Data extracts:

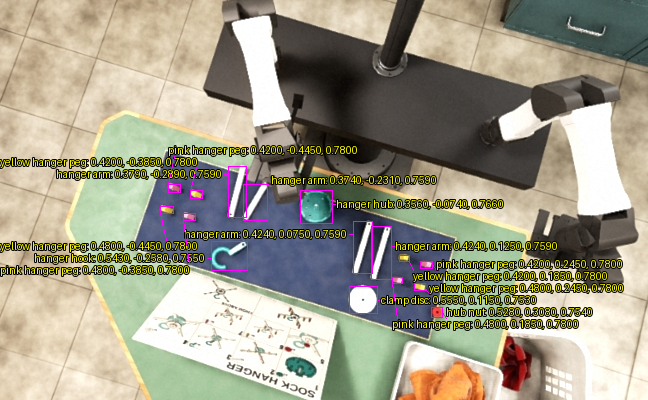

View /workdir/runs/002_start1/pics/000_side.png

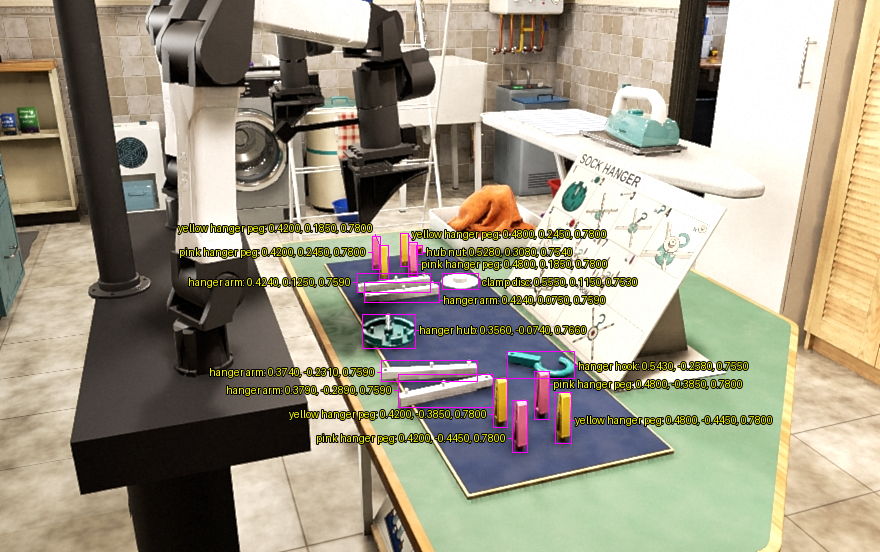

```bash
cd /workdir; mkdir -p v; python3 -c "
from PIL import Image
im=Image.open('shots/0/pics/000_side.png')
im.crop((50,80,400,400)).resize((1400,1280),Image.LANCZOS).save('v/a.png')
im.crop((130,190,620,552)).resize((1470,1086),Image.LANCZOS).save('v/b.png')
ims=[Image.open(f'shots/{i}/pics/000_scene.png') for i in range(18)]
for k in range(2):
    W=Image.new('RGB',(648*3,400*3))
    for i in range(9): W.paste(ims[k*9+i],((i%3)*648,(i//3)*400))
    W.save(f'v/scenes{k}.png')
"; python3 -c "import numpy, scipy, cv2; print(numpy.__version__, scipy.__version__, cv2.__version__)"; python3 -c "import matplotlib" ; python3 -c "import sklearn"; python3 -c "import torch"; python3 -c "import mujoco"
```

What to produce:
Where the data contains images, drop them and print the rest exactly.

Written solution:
View /workdir/runs/002_start1/pics/000_side.png


```bash
cd /workdir; mkdir -p v; python3 -c "
from PIL import Image
im=Image.open('shots/0/pics/000_side.png')
im.crop((50,80,400,400)).resize((1400,1280),Image.LANCZOS).save('v/a.png')
im.crop((130,190,620,552)).resize((1470,1086),Image.LANCZOS).save('v/b.png')
ims=[Image.open(f'shots/{i}/pics/000_scene.png') for i in range(18)]
for k in range(2):
    W=Image.new('RGB',(648*3,400*3))
    for i in range(9): W.paste(ims[k*9+i],((i%3)*648,(i//3)*400))
    W.save(f'v/scenes{k}.png')
"; python3 -c "import numpy, scipy, cv2; print(numpy.__version__, scipy.__version__, cv2.__version__)"; python3 -c "import matplotlib" ; python3 -c "import sklearn"; python3 -c "import torch"; python3 -c "import mujoco"
```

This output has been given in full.